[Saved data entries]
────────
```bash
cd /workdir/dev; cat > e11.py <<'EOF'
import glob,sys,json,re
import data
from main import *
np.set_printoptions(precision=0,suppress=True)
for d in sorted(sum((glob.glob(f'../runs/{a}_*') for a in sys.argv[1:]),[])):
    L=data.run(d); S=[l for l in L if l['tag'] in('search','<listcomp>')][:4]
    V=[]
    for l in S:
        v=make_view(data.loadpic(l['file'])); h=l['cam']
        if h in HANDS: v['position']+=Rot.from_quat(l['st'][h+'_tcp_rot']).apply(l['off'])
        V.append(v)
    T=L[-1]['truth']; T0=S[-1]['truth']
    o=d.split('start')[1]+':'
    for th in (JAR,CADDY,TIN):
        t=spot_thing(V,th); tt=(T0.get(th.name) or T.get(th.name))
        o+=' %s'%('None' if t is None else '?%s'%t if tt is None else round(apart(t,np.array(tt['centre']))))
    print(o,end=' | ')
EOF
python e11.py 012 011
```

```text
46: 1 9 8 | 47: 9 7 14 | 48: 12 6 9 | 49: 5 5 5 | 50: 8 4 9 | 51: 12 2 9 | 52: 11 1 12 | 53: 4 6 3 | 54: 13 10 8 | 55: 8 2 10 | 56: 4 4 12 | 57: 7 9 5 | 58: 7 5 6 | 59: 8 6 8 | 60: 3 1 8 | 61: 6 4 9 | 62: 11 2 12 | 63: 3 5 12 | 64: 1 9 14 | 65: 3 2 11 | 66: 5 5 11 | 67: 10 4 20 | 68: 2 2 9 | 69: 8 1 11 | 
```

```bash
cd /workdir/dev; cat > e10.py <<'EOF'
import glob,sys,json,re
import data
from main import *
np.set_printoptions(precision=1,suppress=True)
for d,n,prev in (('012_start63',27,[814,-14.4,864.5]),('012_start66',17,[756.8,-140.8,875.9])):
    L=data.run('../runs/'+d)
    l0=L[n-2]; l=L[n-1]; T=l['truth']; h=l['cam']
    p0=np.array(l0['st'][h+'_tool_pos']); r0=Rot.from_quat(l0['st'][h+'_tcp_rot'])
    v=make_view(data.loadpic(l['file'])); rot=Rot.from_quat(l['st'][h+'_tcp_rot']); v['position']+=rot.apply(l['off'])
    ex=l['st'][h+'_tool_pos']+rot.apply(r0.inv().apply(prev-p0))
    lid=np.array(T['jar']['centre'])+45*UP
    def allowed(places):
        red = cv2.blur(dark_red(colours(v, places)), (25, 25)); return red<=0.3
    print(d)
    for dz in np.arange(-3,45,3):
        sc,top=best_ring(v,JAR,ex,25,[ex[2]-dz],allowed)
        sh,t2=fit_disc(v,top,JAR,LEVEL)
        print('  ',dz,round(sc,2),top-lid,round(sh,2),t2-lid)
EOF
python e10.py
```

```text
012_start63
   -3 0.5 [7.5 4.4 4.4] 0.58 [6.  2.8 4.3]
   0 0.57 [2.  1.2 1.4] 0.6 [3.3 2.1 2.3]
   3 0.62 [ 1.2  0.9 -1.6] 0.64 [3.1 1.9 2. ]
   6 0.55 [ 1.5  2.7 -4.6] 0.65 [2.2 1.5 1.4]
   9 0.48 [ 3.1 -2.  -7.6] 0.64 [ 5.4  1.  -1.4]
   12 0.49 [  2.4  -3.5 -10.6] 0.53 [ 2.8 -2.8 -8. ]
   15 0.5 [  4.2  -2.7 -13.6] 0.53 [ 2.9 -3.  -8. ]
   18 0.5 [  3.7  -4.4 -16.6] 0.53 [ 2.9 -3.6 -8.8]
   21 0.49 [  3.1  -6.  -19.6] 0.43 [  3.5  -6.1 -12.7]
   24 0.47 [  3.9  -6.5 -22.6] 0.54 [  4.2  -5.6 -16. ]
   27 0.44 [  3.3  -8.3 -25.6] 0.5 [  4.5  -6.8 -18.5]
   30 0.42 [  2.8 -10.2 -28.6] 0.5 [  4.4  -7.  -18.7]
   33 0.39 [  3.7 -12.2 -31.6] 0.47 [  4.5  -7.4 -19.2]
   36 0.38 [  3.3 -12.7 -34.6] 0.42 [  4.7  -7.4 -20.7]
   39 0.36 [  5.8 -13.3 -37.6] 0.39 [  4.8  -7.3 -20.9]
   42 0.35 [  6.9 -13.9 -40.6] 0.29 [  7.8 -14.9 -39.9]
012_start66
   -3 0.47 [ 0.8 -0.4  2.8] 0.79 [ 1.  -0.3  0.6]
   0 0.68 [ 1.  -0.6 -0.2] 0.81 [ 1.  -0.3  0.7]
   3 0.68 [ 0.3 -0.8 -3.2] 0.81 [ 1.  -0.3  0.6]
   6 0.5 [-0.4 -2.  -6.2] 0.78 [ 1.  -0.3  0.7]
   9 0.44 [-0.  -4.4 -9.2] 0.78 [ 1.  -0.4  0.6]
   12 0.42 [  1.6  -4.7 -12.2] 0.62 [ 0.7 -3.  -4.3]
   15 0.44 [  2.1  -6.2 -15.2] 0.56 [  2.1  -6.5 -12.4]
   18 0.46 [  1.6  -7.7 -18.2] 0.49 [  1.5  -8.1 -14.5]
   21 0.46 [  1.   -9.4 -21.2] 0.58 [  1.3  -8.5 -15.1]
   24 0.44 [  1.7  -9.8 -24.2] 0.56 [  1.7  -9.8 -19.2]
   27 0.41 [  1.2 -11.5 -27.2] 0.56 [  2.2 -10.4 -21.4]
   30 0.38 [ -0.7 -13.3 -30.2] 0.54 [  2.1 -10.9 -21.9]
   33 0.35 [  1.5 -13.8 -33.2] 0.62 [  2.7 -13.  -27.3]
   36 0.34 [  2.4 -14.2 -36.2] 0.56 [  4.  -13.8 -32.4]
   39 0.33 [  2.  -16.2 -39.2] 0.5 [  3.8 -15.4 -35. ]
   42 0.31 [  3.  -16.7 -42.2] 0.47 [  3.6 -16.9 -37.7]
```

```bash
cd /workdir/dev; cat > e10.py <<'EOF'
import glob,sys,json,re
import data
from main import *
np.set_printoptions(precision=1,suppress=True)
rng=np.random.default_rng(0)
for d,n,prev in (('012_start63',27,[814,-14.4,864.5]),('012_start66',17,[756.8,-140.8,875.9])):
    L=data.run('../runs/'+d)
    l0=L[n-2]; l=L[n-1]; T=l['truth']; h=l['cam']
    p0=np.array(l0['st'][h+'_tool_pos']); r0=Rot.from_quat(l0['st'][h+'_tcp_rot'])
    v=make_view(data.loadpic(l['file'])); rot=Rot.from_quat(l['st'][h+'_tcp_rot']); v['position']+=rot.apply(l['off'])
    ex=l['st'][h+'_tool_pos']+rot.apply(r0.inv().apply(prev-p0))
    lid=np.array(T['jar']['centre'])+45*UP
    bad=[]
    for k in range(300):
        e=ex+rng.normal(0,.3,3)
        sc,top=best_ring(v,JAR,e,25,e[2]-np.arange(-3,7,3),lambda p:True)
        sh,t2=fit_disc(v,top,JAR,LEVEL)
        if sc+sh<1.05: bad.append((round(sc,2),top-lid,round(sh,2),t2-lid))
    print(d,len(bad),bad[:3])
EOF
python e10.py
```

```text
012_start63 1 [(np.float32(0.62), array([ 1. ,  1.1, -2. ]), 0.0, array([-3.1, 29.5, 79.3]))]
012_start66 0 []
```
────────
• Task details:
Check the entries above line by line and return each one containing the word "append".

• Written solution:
        V.append(v)
        if sc+sh<1.05: bad.append((round(sc,2),top-lid,round(sh,2),t2-lid))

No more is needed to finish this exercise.